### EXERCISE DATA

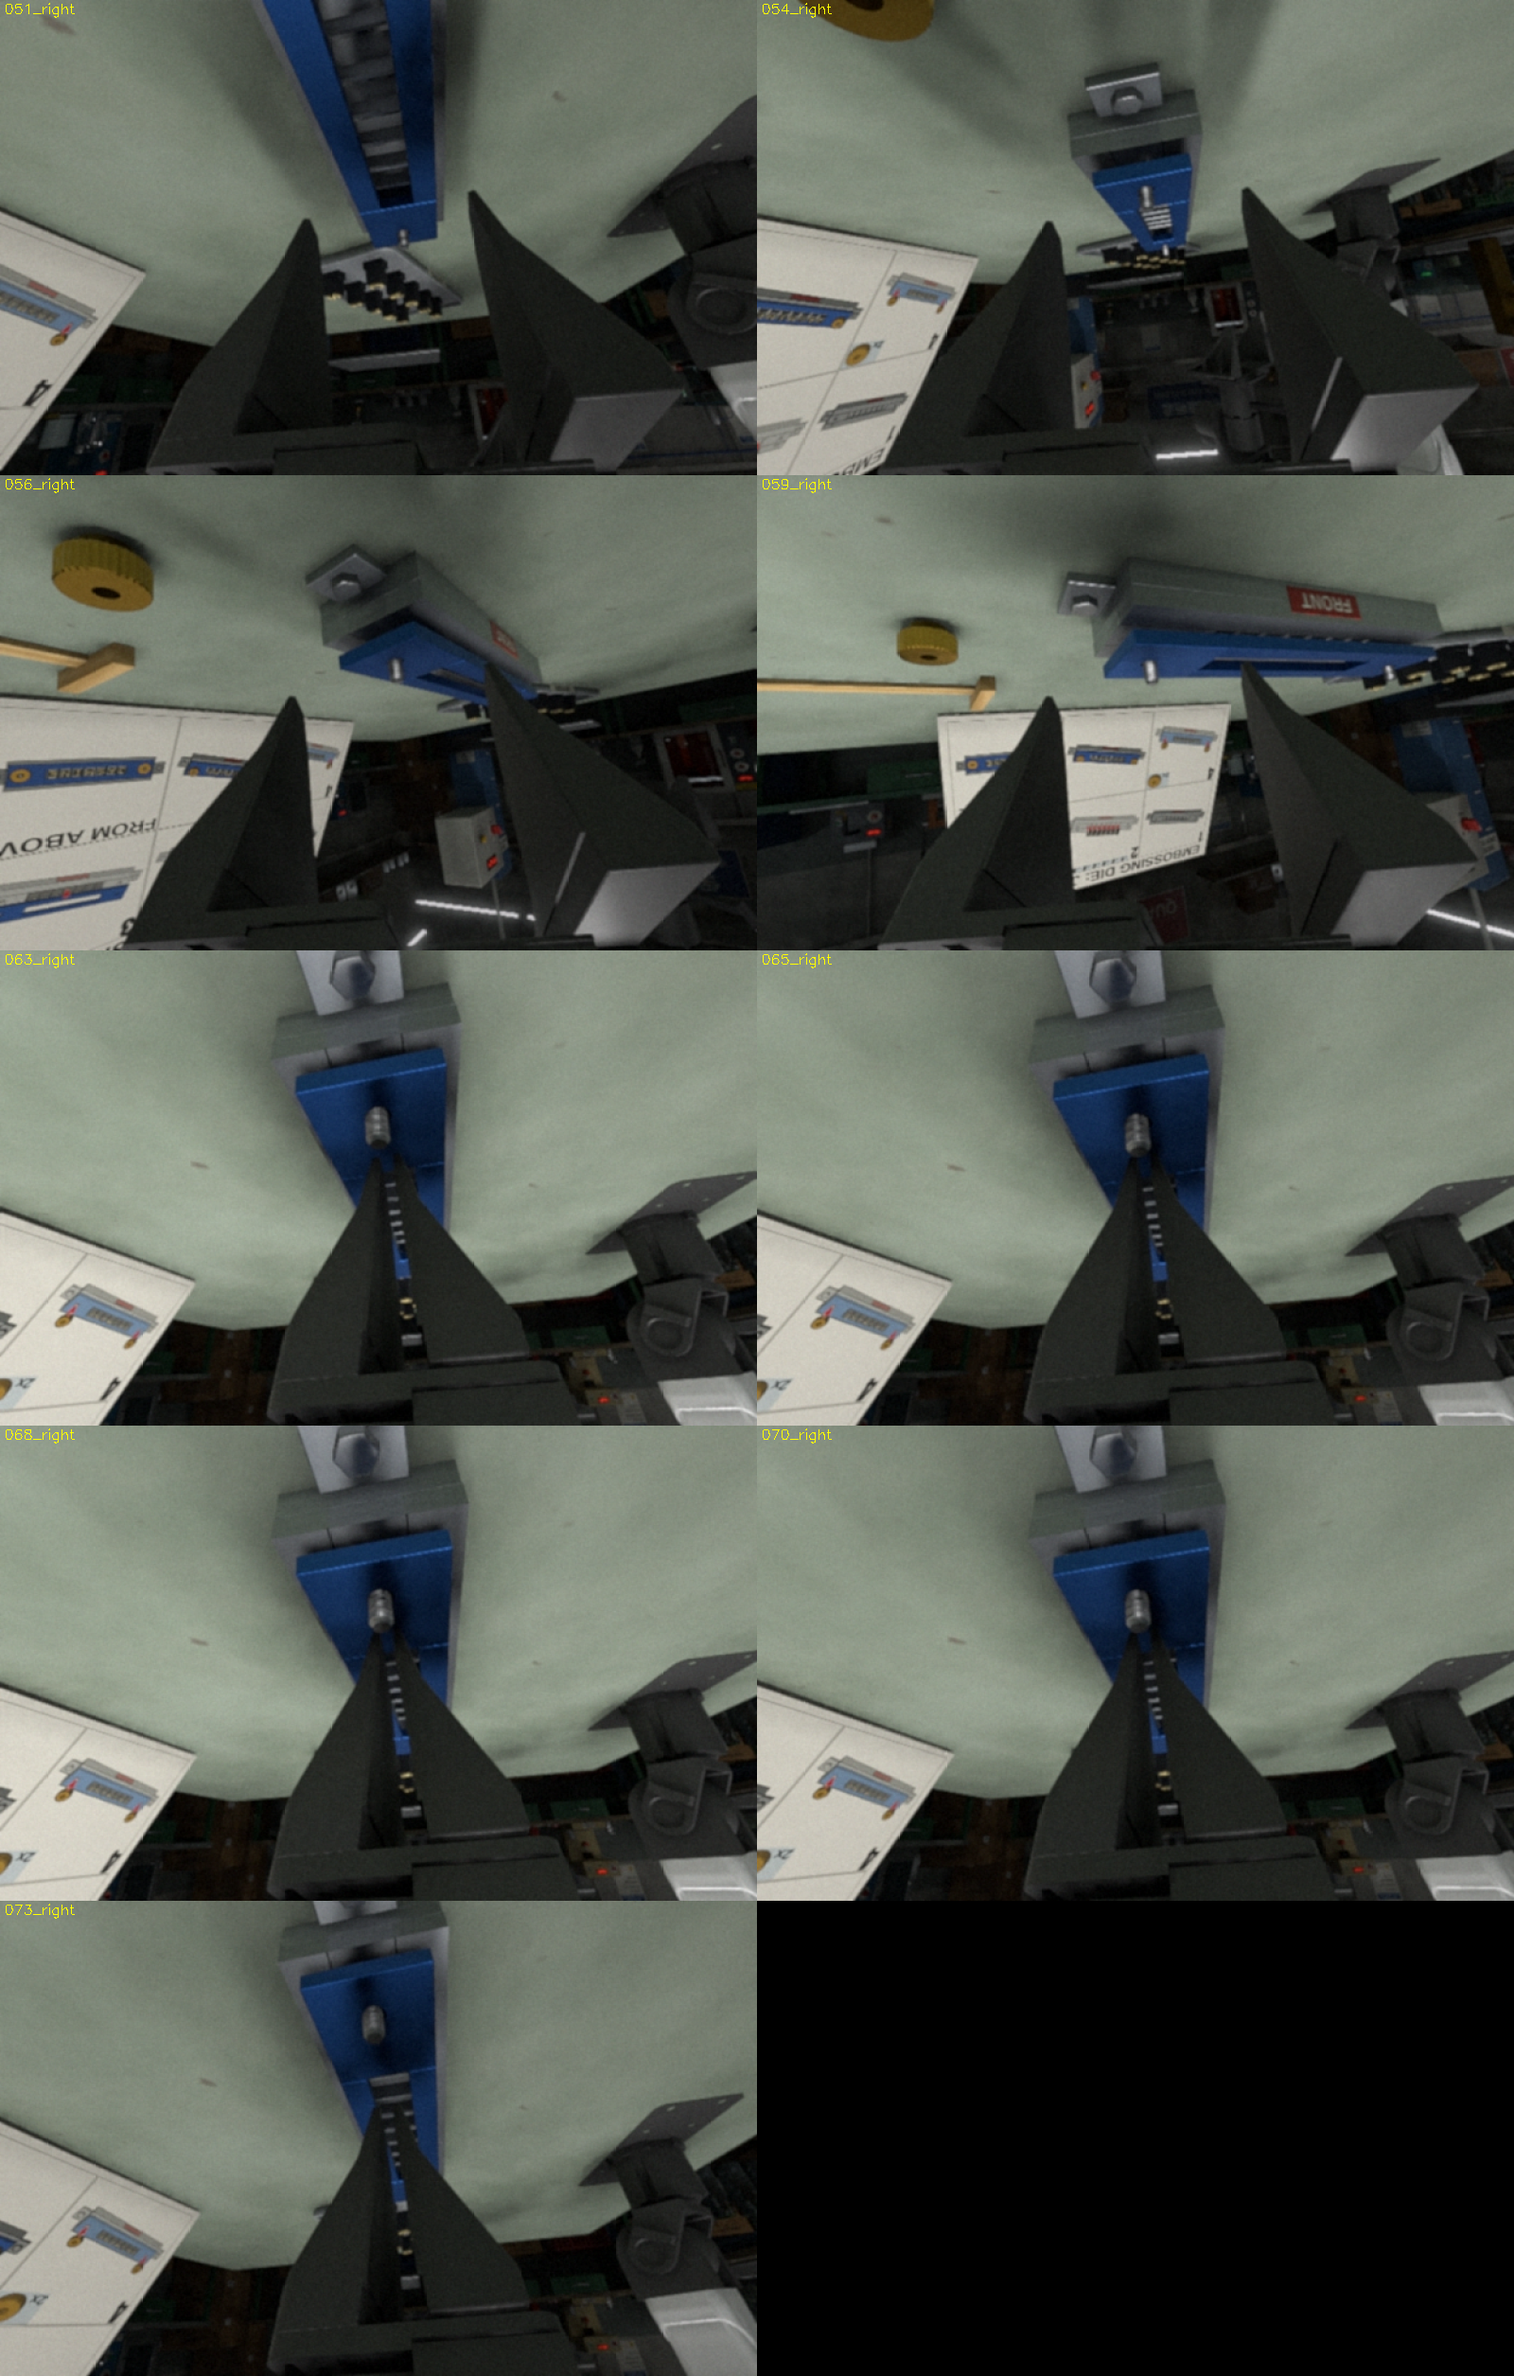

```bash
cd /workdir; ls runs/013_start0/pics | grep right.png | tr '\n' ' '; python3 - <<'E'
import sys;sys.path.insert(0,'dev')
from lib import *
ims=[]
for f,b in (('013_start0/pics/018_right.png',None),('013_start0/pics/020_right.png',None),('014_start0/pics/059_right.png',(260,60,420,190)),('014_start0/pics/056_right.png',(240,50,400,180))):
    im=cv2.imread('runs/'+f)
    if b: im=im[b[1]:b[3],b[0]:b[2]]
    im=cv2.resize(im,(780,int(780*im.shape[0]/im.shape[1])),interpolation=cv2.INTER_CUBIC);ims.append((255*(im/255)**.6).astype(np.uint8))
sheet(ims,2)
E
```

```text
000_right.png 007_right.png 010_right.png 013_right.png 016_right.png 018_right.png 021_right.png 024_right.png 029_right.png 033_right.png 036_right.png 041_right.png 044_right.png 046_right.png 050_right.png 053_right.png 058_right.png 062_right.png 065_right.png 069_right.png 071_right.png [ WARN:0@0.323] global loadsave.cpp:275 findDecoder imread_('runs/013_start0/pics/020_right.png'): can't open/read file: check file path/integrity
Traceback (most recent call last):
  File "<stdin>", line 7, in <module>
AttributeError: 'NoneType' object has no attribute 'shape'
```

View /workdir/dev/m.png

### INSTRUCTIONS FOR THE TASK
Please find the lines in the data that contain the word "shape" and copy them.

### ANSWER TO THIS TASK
    im=cv2.resize(im,(780,int(780*im.shape[0]/im.shape[1])),interpolation=cv2.INTER_CUBIC);ims.append((255*(im/255)**.6).astype(np.uint8))
AttributeError: 'NoneType' object has no attribute 'shape'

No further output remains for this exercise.